Making Home Away

So I sat them down and told them: the five of us are here, me, you and your father, wherever the five of us are, that place should be your heaven.
Discover their stories

Jamila

Current 'Home' West Midlands, UK

Jamila recalls how her children helped her find her way home on unfamiliar bus routes in their new town:

"The caseworker took me, she showed me the town.  I didn’t remember properly. I didn't understand her, seriously.  I remember she told me to take the bus.  (So) I start counting, if I'm coming back at night.  In November is night coming quickly. I said to my children, maybe we lost the way now... maybe it's just one, two, three stops from the town to my house, but we don’t know the area.  But my children were more clever than me sometimes.

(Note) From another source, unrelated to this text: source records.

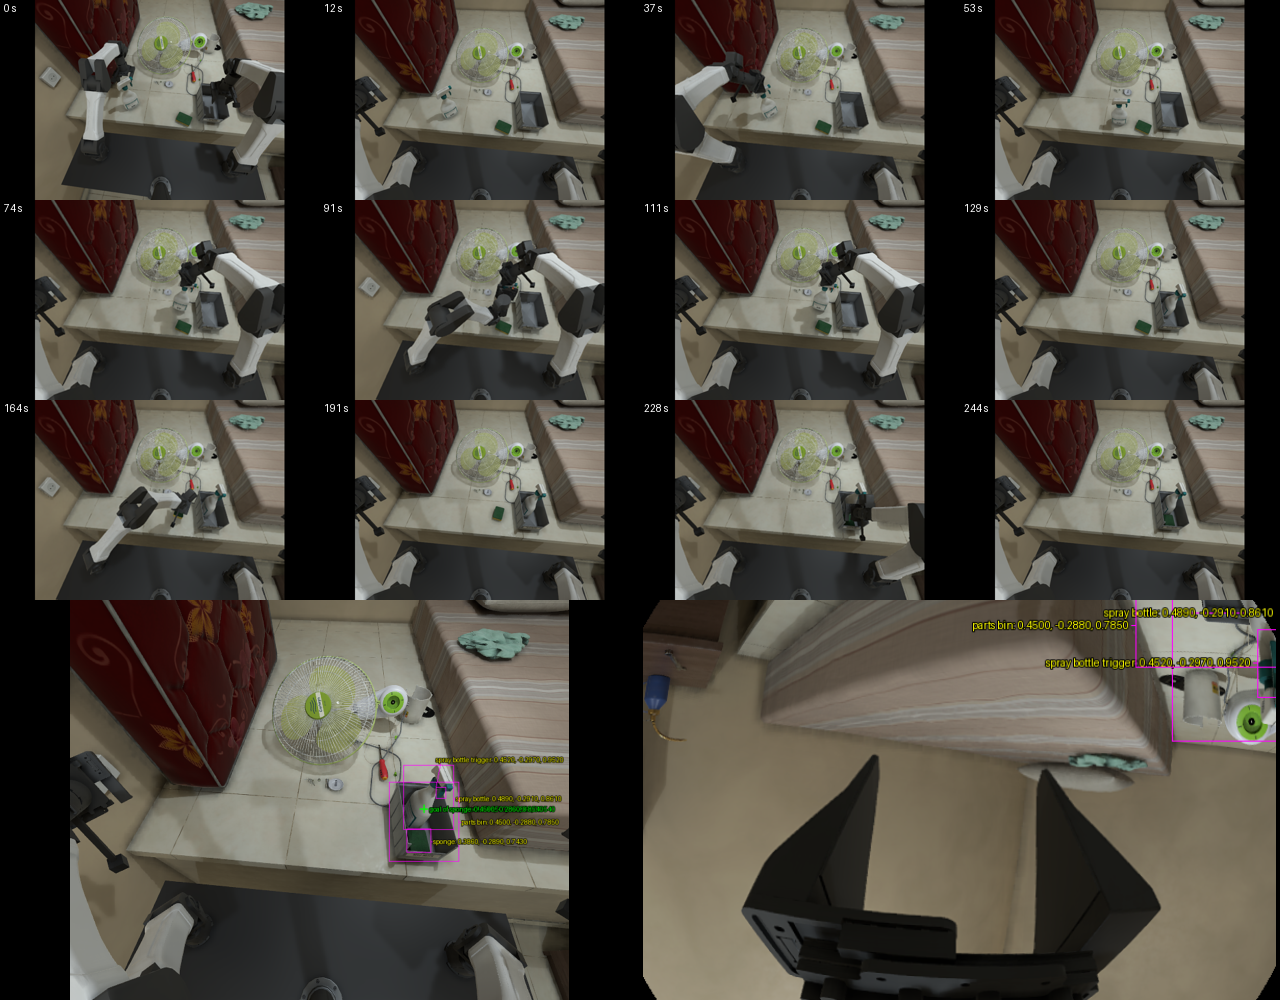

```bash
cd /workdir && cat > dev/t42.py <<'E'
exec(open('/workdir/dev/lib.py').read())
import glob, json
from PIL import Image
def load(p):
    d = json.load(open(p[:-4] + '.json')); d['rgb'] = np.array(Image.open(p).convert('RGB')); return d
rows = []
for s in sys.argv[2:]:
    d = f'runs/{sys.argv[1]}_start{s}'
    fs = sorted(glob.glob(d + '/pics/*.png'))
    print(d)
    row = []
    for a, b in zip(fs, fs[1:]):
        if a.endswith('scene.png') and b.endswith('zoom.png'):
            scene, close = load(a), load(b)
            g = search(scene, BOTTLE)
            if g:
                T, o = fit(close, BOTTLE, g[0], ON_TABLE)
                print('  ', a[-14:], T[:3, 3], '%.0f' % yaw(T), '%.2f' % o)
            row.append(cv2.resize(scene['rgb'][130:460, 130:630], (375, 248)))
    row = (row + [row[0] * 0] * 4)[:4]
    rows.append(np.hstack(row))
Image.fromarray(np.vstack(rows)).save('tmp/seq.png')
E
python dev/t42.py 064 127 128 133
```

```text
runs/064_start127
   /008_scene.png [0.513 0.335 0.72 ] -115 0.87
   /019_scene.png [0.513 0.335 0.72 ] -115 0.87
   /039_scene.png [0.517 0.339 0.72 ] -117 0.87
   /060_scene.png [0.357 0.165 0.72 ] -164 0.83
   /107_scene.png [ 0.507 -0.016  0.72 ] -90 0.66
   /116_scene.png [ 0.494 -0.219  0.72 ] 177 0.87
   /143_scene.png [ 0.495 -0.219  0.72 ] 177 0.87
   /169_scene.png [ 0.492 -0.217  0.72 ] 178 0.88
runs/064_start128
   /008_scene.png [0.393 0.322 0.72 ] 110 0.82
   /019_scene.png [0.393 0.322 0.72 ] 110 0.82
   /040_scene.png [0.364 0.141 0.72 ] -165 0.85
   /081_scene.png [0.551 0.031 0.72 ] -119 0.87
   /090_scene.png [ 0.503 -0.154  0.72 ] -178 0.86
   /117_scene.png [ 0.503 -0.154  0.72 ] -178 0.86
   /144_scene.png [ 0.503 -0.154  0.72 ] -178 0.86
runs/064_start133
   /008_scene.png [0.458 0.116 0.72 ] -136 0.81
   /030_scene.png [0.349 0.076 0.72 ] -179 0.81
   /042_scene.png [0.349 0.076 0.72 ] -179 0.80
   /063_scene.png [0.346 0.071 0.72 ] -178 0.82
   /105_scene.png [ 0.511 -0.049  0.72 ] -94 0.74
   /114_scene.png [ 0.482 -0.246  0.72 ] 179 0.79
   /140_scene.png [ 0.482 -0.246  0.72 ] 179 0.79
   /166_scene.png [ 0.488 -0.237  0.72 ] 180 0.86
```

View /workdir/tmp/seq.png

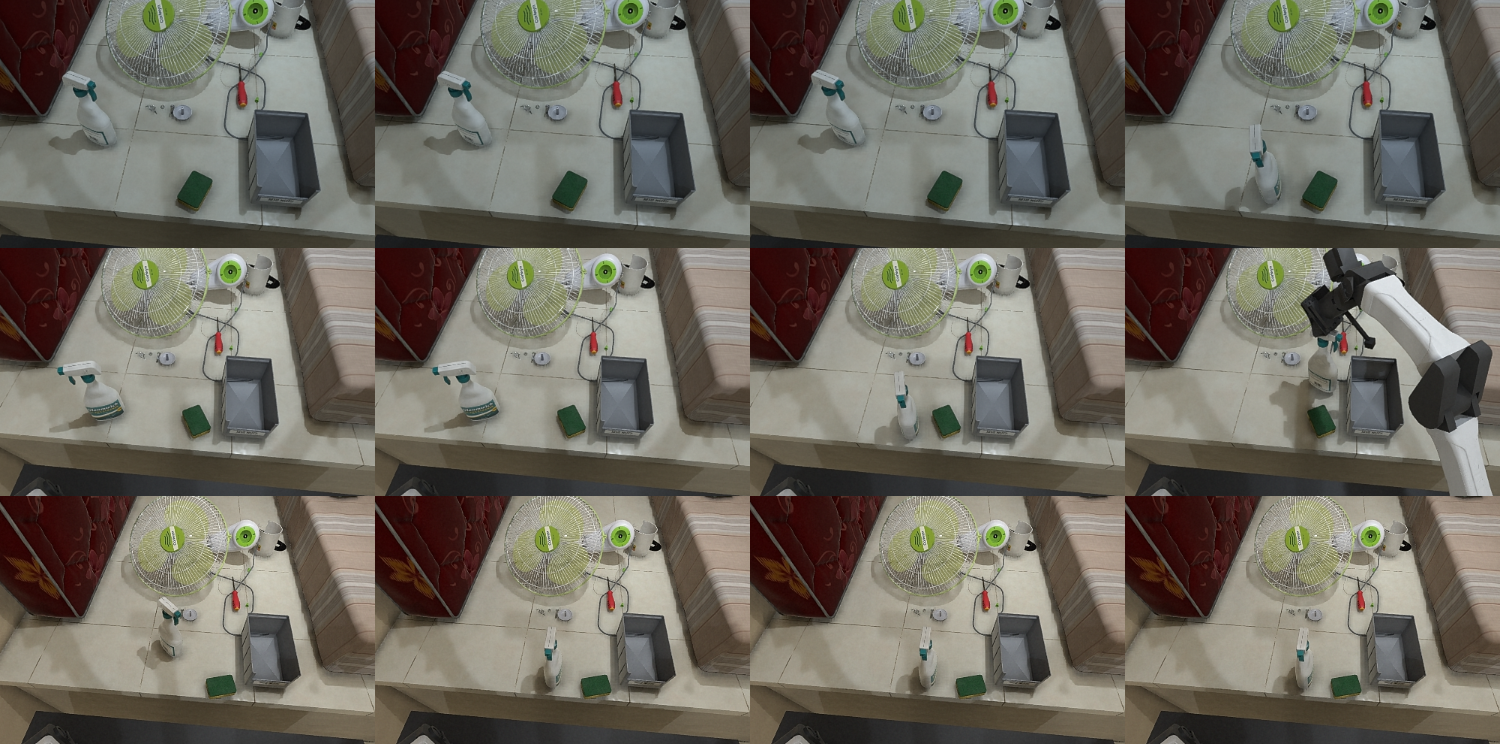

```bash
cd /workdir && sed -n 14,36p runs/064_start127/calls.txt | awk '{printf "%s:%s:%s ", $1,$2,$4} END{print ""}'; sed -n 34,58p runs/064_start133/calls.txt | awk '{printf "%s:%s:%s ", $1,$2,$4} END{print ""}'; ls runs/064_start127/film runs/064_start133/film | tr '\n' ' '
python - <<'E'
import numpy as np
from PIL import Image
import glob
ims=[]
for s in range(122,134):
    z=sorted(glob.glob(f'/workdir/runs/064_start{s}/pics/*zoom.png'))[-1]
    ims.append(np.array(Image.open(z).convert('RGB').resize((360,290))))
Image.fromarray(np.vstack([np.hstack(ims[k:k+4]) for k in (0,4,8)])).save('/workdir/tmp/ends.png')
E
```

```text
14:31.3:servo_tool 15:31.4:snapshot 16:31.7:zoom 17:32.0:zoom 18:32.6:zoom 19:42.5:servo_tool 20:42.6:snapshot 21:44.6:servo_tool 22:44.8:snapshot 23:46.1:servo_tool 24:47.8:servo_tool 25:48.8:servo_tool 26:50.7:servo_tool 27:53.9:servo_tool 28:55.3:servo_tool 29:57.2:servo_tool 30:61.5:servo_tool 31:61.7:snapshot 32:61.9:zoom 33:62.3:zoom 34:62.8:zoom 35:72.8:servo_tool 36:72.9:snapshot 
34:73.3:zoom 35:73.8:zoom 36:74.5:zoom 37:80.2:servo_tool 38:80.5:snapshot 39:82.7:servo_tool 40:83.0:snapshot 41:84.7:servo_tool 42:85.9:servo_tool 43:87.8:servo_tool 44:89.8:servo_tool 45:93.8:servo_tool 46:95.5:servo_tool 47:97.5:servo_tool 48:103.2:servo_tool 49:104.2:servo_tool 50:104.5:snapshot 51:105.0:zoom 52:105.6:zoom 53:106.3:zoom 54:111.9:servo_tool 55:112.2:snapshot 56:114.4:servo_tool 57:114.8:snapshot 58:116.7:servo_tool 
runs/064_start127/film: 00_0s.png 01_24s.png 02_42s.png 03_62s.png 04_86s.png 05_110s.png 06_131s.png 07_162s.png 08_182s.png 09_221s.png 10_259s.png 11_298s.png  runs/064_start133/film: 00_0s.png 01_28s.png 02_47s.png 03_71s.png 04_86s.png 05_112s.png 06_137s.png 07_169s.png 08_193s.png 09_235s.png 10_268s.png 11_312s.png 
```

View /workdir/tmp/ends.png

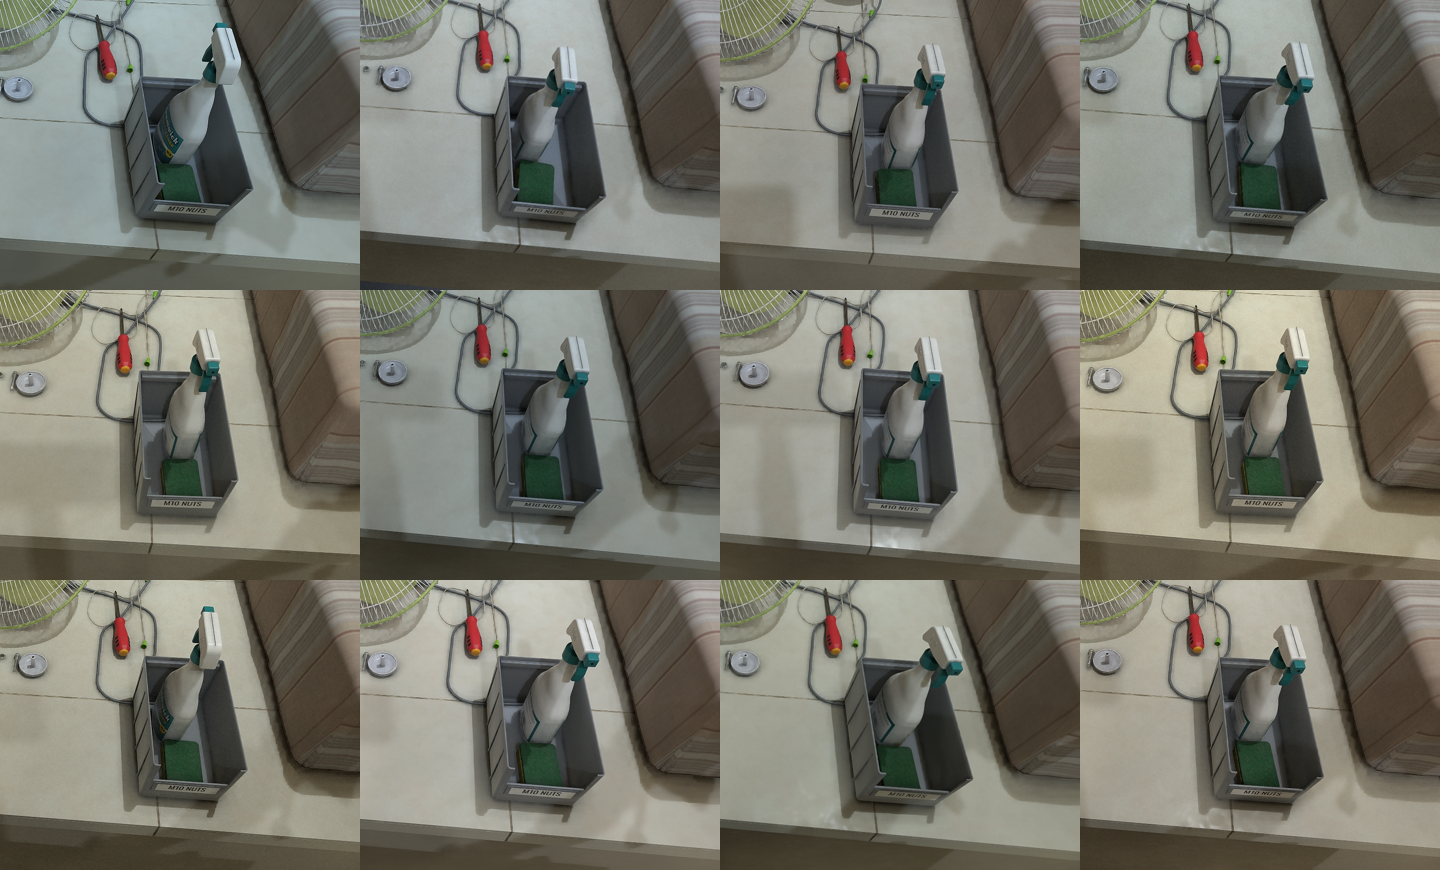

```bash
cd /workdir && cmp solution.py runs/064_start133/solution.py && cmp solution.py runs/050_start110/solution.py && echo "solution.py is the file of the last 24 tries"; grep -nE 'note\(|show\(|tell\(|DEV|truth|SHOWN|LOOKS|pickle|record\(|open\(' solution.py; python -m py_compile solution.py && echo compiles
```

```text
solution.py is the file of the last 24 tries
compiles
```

They remembered, 'Mamma we stop here, we stop here'.”

The ability to travel independently in order to reach shops, doctor's appointments, build up connections and have a social life is mentioned as a source of empowerment by many refugees, as they adjust to life in new places.  This is particularly important for pregnant women and new mothers, as illustrated by this initiative in Scotland to provide bus passes.  'M' - a 17 year old Iraqi refugee living in Birmingham - also speaks about his gratitude to the social worker who helped him get a bus pass in a moving blog describing his experience as an unaccompanied asylum seeker arriving in the UK.

KALWINDER SANDHU & VICKI SQUIRE

This extract is from an interview conducted in 2020 by Kalwinder Sandhu with supervision by Vicki Squire, as part of the British Academy funded ‘Lost and Found: A Digital Archive of Migration, Displacement and Resettlement’ project’s Making Home Away archive.